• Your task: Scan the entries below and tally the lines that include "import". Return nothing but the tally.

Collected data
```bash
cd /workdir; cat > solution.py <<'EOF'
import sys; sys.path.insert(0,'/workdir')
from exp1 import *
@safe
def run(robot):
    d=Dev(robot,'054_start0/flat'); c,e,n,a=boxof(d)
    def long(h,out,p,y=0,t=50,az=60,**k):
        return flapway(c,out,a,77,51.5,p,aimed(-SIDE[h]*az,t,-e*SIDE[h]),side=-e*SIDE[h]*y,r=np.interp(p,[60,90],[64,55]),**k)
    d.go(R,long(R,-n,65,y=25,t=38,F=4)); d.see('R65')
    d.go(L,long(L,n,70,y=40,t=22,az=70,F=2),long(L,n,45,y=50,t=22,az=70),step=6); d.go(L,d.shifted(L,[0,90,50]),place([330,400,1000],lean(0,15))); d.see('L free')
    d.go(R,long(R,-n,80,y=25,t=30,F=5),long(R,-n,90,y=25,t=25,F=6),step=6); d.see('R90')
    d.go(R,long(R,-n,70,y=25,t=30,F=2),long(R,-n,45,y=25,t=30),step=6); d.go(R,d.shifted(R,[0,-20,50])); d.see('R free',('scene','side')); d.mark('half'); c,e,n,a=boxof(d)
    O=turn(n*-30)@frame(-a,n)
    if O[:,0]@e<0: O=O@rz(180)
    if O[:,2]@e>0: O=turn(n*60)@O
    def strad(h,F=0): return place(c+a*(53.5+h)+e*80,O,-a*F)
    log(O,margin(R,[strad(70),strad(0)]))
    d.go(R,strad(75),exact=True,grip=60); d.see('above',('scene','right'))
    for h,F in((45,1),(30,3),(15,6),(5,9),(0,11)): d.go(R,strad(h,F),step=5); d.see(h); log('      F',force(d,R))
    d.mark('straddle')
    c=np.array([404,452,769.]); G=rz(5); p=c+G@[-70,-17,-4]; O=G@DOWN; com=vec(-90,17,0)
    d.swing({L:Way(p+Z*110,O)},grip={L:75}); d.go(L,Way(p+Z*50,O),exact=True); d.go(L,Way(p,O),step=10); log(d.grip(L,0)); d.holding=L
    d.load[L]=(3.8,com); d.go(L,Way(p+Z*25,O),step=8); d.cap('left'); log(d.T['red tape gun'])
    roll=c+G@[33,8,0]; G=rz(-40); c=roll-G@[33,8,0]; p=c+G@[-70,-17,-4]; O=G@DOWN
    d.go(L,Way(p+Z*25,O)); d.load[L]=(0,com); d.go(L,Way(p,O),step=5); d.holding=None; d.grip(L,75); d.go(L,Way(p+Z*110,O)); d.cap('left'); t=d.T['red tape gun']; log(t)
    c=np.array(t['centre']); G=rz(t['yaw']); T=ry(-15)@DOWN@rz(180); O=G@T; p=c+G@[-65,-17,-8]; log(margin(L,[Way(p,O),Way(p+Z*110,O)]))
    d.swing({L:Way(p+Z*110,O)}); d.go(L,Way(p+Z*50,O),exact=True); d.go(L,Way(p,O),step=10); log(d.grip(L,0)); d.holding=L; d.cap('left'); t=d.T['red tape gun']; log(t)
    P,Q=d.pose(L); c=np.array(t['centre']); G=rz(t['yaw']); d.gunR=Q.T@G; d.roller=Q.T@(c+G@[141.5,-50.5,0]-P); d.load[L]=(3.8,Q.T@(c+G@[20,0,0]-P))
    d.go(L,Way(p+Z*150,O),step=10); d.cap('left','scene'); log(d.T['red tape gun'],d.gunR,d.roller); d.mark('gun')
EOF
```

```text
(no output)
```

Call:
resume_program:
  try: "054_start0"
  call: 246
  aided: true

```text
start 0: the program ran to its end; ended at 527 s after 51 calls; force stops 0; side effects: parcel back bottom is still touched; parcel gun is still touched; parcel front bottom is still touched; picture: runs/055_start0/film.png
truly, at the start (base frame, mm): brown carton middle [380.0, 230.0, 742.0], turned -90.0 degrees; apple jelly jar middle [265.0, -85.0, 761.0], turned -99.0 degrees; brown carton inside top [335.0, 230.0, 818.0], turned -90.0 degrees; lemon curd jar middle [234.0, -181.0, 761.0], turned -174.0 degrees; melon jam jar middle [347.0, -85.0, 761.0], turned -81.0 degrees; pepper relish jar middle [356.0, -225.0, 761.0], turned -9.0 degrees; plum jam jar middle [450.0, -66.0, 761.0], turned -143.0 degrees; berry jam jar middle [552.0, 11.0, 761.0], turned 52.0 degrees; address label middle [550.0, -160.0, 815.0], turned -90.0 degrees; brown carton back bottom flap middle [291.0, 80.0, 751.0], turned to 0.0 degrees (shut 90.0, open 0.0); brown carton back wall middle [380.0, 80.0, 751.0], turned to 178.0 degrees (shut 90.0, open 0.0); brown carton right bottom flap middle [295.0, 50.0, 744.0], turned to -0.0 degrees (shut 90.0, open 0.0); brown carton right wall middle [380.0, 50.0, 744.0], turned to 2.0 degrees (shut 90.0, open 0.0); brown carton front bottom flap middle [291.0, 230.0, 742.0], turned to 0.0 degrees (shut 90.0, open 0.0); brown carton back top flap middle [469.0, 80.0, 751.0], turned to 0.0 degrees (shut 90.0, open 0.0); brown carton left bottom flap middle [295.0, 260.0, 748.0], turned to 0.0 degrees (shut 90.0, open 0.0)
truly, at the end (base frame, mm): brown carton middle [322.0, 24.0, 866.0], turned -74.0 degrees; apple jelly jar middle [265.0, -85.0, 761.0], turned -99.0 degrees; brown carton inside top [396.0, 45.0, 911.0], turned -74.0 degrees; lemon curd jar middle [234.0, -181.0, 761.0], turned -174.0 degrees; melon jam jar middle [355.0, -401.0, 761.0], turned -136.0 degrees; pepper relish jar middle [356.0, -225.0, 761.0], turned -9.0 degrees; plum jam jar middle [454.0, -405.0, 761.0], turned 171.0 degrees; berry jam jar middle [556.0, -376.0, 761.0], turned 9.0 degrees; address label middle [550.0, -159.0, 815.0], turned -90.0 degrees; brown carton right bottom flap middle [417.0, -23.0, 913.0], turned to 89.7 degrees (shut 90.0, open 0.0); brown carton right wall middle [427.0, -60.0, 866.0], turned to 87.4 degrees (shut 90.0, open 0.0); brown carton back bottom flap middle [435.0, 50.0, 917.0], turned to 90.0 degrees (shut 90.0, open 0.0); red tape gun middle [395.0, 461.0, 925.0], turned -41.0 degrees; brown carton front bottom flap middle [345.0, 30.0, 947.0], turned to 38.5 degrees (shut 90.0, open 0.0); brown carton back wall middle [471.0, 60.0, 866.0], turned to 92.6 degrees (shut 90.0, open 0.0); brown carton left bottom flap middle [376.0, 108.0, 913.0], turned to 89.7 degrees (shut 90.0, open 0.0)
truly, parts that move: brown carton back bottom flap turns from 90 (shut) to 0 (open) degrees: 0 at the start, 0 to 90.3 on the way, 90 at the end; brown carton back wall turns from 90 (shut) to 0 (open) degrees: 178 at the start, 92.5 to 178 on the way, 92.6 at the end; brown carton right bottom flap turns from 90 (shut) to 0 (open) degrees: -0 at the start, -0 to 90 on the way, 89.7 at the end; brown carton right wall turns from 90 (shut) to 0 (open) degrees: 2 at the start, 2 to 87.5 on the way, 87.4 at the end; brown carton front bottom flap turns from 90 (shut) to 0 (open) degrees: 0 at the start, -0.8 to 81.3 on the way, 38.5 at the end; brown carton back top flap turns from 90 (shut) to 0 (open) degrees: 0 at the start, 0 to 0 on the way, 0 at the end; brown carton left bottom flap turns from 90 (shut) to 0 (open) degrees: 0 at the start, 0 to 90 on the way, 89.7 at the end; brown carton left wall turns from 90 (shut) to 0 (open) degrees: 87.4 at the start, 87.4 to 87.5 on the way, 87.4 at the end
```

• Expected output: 2